Beside scholarly articles published in international journals, Beata Hock is the author of the monograph Gendered Creative Options and Social Voices: Politics, Cinema, and the Visual Arts in State-Socialist and Post-Socialist Hungary (Stuttgart, 2013). Beata recently edited Doing culture under state-socialism: Actors, events, and interconnections, a special issue of the journal Comparativ (2014/4). She occasionally works as independent curator; one of her major international exhibition projects was Agents and Provocateurs (on view in Hungary in 2009, in Germany in 2010, co-curated with Franciska Zólyom). She was co-editor of Praesens: Central European Contemporary Art Review between 2003–06 and member of the Editorial Board of ARTmargins: Art – Curating – Media – Politics – Transition (MIT Press) in 2012-14.
"Some of the foundational ideas of the program — interdisciplinarity, a comparative or transnational approach, empirically-based theoretically rigorous research — have remained guiding principles in my academic career after graduation and often proved to be exceptional assets.

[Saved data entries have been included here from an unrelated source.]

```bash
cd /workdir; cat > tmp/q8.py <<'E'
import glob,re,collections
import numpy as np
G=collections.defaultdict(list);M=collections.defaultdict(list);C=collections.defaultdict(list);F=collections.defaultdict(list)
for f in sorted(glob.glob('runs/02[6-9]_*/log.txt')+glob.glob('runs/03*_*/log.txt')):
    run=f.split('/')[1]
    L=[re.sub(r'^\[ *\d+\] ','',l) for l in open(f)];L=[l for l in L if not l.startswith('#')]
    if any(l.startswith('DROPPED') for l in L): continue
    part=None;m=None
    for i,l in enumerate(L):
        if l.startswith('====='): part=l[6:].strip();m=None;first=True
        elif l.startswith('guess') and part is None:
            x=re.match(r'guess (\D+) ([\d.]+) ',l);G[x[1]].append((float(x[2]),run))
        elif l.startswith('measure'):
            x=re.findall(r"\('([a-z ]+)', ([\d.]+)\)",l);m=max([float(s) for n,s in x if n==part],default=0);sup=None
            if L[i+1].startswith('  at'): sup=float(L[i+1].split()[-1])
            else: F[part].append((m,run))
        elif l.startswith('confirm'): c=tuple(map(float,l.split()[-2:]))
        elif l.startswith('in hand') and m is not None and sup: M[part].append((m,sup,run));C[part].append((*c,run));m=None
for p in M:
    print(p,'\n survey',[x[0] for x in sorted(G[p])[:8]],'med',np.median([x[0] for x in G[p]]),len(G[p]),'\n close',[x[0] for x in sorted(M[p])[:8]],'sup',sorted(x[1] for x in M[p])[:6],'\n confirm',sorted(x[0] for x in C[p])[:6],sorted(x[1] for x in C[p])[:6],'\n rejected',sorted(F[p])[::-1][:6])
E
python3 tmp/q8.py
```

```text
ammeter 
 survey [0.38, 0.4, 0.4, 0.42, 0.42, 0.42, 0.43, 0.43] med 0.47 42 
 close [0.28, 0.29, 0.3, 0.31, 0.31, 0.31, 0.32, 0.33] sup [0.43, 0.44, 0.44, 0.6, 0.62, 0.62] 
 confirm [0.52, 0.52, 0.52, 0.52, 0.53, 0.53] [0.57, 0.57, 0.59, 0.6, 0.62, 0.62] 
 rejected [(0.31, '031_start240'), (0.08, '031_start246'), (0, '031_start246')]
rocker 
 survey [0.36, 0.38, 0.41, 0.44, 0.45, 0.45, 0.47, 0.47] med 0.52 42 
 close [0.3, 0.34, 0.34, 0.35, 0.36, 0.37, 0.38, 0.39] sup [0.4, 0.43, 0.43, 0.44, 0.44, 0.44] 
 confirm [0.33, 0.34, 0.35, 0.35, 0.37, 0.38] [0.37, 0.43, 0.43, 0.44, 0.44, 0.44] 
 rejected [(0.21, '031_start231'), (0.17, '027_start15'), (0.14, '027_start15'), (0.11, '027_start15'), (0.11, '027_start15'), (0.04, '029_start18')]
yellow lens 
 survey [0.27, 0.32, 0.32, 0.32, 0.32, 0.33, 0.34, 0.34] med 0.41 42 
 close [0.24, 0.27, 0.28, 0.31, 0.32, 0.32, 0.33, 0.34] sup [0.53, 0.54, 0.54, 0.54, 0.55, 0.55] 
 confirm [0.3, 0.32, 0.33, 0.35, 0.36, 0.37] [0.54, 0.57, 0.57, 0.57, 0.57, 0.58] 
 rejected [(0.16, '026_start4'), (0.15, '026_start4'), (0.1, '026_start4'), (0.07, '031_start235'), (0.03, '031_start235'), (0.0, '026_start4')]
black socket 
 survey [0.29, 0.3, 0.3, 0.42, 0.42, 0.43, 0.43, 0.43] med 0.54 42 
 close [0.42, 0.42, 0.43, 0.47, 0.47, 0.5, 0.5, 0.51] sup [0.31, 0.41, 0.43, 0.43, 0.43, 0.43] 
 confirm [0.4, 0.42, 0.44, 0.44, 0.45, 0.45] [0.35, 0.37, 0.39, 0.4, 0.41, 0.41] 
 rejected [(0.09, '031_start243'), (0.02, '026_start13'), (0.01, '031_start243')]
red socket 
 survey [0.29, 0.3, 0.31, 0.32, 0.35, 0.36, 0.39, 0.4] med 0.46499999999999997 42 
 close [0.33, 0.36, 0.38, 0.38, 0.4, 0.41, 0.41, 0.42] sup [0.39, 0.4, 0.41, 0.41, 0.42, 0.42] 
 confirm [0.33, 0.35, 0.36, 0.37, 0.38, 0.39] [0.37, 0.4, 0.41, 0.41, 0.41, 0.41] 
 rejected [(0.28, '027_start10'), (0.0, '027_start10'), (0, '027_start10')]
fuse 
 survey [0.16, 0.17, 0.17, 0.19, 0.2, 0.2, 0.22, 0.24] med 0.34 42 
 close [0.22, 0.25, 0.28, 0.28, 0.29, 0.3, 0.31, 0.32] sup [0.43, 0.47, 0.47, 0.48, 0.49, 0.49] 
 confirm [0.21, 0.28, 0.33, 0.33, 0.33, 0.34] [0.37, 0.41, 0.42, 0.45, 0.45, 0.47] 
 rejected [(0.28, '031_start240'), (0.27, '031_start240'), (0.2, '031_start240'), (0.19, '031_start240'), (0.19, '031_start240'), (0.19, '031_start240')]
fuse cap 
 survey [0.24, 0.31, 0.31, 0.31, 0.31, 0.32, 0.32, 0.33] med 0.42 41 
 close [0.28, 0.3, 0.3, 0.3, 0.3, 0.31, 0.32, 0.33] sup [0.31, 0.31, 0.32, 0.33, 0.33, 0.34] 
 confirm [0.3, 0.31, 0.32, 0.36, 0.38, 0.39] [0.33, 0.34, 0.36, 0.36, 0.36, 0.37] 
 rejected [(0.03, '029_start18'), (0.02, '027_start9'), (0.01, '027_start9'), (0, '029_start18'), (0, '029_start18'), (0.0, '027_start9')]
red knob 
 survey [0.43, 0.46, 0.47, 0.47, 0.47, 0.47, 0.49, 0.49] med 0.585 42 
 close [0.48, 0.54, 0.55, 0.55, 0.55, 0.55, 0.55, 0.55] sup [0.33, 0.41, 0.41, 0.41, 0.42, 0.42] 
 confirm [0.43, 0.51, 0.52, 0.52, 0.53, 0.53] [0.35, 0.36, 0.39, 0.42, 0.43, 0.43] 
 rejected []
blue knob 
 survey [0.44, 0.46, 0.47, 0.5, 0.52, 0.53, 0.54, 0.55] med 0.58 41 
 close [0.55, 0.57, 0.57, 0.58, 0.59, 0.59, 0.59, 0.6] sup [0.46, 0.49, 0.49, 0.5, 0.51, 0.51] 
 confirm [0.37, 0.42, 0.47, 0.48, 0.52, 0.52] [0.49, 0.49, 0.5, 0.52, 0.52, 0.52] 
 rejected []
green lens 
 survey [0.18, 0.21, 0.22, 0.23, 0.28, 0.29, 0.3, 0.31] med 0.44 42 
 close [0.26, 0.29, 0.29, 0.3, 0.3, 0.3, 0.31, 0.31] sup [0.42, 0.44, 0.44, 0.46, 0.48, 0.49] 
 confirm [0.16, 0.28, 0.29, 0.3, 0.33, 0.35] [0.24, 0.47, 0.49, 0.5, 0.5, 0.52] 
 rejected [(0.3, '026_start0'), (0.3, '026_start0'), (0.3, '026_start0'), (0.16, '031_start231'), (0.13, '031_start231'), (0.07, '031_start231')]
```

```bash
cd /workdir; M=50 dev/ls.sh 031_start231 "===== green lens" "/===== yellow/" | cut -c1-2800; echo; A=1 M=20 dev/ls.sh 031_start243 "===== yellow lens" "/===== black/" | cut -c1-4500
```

I remember the Department's multinational faculty and student body as another most challenging and fascinating aspect. In such an environment, the Department's curriculum contested at the same time as it disseminated knowledge produced mainly by Anglo-American academia. Despite the use of one common mediating language, no single national culture or narrative framework came forth as dominant as members of the scholarly community were constantly exposed to many different and sometimes opposing perspectives."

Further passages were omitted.